It has been known for some time the oddly addictive nature that social media can have. Due to an explosion of social media popularity in the past decades, users all over the world have been experiencing this unexpected effect to varying degrees. Mobile devices have made it incredibly easy for users to access their social media accounts and this seems to only exacerbate the problem of social media addiction. The habit that can be built by being able to easily check your newsfeed literally at any moment of the day can be a particularly difficult one to break.
The widespread popularity of social media and the almost equally widespread symptoms of social media addiction have lead researchers to conduct numerous psychological studies that provide a rather comprehensive view of the problem that has developed as social media addiction.
A notable example is the website 99 Days of Freedom, which encourages users to sign up for their “experiment” that involves essentially boycotting Facebook for 99 days. The findings of the 99 Days experiment have been so interesting that Cornell University used data it collected to analyze this difficulty users have when trying to quit social media. The study even coined the term “social media reversion” to describe this failure to stop Facebooking. The data provided by 99 Days has consistently shown that many users who wanted to, fully intended and believed they could quit were ultimately unable to stop for more than just a few days.
What may be even more interesting, and perhaps unsettling, is what 99 Days of Freedom claims to be responding to directly. That is, Facebook’s apparently clandestine experiment to intentionally manipulate the emotions of its users without their knowledge or official consent. The incident from 2014 involved Facebook admission of studying the effect that occurred when reducing user’s exposure to their friend’s positive or negative posts and seeing the correlating effect in the user’s own feed.
Not surprisingly, Facebook discovered that people who viewed predominantly negative posts tended to post more negatively and vice versa. What perhaps they didn’t anticipate, though undoubtedly should have, was that users responded especially negatively to major conglomerates messing with their personal lives for the sake of curiosity.
This incident, which sparked a backlash of controversy at the time, seems curiously relevant once again in the post-Trump world of 2017. Whether for or against the newly elected president, nobody can deny the powerful role social media played in his election. It is clear to see how engrained social media has become in our culture and the powerful effect it can have to influence our lives, both private and public.
How to Quit?
Replace the habit
Like any addiction, quitting social media could prove to be a challenge for anyone. Mostly this is because it has simply become a habit in your daily life. This is similar to a problem cigarette smokers face in addition to the nicotine craving. Stepping away from a mundane task to clear your head and get a fix is as refreshing and addictive as the fix itself.
This isn’t any different with social media.
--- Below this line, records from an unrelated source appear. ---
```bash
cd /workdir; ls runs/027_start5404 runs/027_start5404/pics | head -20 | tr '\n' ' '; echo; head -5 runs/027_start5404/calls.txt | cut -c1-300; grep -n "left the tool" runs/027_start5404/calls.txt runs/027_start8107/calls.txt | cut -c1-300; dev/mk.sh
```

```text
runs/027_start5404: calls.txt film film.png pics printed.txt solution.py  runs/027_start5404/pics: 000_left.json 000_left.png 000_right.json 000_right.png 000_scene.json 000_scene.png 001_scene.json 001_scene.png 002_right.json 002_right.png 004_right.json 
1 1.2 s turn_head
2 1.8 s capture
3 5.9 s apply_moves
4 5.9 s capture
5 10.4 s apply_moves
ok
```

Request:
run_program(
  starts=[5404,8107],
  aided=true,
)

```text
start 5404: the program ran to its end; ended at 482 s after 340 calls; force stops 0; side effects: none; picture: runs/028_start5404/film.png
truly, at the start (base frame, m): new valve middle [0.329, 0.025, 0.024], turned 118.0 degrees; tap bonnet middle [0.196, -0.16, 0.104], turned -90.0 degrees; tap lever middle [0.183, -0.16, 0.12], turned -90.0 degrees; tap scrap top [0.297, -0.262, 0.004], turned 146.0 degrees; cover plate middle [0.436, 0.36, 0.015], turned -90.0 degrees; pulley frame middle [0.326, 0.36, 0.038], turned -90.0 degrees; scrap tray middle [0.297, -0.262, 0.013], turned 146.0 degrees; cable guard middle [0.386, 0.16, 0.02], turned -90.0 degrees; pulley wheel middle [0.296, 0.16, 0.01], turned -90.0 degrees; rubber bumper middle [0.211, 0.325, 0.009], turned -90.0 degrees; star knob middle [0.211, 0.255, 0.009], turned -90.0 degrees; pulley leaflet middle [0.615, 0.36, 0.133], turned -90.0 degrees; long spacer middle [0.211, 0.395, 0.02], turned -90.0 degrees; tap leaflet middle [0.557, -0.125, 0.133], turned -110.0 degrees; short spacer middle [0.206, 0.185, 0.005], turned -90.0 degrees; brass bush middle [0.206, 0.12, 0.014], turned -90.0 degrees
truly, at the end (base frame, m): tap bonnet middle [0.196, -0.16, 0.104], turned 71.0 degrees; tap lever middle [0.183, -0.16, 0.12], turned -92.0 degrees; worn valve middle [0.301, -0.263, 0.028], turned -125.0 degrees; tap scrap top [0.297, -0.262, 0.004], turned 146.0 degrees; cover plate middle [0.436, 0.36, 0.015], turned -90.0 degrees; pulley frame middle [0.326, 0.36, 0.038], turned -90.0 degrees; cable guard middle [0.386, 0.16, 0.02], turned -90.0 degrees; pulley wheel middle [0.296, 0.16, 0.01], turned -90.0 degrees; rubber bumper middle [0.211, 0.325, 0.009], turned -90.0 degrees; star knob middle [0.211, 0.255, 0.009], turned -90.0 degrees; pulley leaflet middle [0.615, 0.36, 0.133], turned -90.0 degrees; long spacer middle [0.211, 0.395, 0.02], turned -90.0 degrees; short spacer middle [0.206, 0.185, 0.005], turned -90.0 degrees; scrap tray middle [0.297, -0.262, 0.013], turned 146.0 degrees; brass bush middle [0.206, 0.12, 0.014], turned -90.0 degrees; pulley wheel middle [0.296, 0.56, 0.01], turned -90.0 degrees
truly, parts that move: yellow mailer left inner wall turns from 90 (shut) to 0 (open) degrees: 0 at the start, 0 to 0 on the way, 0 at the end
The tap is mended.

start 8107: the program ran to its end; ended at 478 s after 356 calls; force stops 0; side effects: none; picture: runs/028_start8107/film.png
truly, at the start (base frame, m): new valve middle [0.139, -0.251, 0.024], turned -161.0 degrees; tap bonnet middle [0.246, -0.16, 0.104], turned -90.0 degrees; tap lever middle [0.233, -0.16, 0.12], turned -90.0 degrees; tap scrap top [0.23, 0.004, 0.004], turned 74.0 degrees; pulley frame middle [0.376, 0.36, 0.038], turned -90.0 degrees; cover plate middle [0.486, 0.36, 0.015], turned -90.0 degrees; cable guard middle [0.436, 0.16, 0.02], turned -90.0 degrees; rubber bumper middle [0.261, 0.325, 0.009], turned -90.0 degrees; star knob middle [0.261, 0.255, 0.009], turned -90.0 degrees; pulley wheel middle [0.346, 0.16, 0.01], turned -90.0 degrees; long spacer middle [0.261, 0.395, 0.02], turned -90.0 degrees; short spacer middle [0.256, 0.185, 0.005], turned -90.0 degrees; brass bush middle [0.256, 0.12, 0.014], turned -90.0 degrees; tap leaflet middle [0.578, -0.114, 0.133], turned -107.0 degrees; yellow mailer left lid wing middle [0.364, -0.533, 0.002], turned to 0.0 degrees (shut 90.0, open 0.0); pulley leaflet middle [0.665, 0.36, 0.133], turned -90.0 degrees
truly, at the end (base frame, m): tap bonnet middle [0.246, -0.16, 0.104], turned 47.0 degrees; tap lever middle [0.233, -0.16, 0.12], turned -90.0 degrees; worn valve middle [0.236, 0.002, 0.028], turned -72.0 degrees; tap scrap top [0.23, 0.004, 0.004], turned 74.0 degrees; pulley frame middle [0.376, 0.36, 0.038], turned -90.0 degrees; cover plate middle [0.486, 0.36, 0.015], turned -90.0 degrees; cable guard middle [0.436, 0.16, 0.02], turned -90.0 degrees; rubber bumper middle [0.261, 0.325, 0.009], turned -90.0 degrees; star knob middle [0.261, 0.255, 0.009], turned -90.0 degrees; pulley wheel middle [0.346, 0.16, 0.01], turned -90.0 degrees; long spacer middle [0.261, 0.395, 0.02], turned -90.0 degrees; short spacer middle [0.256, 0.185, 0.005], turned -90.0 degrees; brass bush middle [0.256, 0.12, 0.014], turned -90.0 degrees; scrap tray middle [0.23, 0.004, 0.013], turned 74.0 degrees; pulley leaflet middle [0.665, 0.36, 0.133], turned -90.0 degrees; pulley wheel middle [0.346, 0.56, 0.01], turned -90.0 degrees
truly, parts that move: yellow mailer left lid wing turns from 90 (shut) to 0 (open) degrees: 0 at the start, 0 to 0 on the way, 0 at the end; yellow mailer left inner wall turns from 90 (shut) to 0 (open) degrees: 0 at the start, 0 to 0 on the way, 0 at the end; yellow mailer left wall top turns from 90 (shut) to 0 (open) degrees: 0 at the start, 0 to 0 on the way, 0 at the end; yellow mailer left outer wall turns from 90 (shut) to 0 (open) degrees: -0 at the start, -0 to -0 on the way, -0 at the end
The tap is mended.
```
You have time to kill so you check your newsfeed or you take a break from work to do the same. So one of the first steps you can take is find some other way to clear your head. If you like using your phone, download a fun game from the app store. Or just get up and walk around for a minute if you can.
Replace the fix
The next thing you can do is replace the “fix”. In the case of cigarettes, it’s nicotine. In the case of social media, it’s just simply human interaction. Social media makes human interaction particularly easy because it seems to be always within reach. Of course, that is ultimately the source of the problem. It is too easy to interact and people with social media addictions tend to overshare. Keep that in mind because that will motivate you to avoid the problem altogether and focus more on actual, real human interaction or activities that make you feel like you are making progress in your life.
Delete the app
To help you along, you should either turn off social media notifications on your phone at the very least, or just go ahead and delete the app altogether-,even if it is only temporarily until you break the habit. If you delete the app then the next time you get the urge to check your newsfeed you must go through the clunky internet browser or re-download the app and sign in again. This makes the ease of access not so easy and will help you get over the initial hump of withdrawal that the simple habit has created.
An issue that could potentially complicate the problem is if you work in the social media business. In which case, you especially need to keep yourself in check because oversharing could be detrimental to your occupation. Focus on keeping your interactions professional and reduce your access to work-only environments as much as you can. Deleting the app from your phone will help this because it will reduce your access to a computer, which is likely located in your work environment.
Using social media is not an inherently bad thing and it is not always counterproductive. However, if you think you are spending too much time on social media to the point where it is affecting your emotional well-being you probably need to act to reduce your exposure to it. If you take some of these simple steps, over time you will find that it isn’t as difficult to quit as you may think and you will feel a lot better once you have.